Концы соприкоснутся,
Проснутся «да» и «нет»,
И «да» и «нет» сольются,
И смерть их будет Свет —
 
   именно свет нашей религии, свет последнего соединения — искра, которая вспыхивает только между «концами», между полюсами последнего раздвоения; Свет, о котором сказано, что Он «во тьме светит, и тьма не объяла Его» (Иоанна I, 5).

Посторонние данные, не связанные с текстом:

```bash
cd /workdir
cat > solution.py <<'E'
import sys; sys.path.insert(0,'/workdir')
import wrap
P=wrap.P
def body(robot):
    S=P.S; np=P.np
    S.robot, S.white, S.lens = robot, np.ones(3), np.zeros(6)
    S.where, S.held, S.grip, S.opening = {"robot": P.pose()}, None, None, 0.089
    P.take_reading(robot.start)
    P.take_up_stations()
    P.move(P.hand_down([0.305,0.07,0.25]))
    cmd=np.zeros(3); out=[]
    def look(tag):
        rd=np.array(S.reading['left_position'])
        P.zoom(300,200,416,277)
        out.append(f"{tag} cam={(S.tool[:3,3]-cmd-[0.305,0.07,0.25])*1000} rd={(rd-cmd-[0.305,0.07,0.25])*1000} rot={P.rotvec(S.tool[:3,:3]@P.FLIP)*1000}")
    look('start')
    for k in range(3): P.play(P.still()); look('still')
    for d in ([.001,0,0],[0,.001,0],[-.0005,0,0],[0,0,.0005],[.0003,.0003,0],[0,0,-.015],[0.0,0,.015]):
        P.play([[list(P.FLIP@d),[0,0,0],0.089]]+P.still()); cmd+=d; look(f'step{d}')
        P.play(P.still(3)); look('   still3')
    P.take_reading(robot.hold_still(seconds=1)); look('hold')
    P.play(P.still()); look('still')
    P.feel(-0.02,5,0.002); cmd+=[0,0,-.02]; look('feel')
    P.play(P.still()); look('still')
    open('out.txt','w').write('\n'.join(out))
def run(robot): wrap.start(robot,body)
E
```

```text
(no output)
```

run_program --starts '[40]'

   «Раздвоение всю жизнь во мне было», — признается Достоевский в одном из своих предсмертных писем. И раньше, устами Подростка: «Жажда благообразия была в высшей мере, и уж, конечно, так; но каким образом она могла сочетаться с другими, уж Бог знает какими жаждами (здесь разумеется сладострастие, „душа паука“, которую чувствует в себе Подросток) — это для меня тайна. Да и всегда было тайною, и я тысячу раз дивился на эту способность человека (и, кажется, русского человека по преимуществу) лелеять в душе своей высочайший идеал рядом с величайшею подлостью, и все совершенно искренно. Широкость ли это особенная в русском человеке, которая его далеко поведет, или просто подлость — вот вопрос». Кажется, из всех вопросов, представлявшихся самому Достоевскому, это был самый темный и жгучий. Ежели он исследовал его главным образом по отношению к сознанию современного культурного русского человека, то все же чувствовал связь этого вопроса и с бессознательной религиозной стихией русского народа, может быть, не только на всем протяжении его всемирно-исторических судеб, но и в последней точке его сверх-исторической религиозной судьбы — в отношении русского народа, «народа-богоносца», завершителя, в глазах Достоевского, всемирной культуры — к христианству.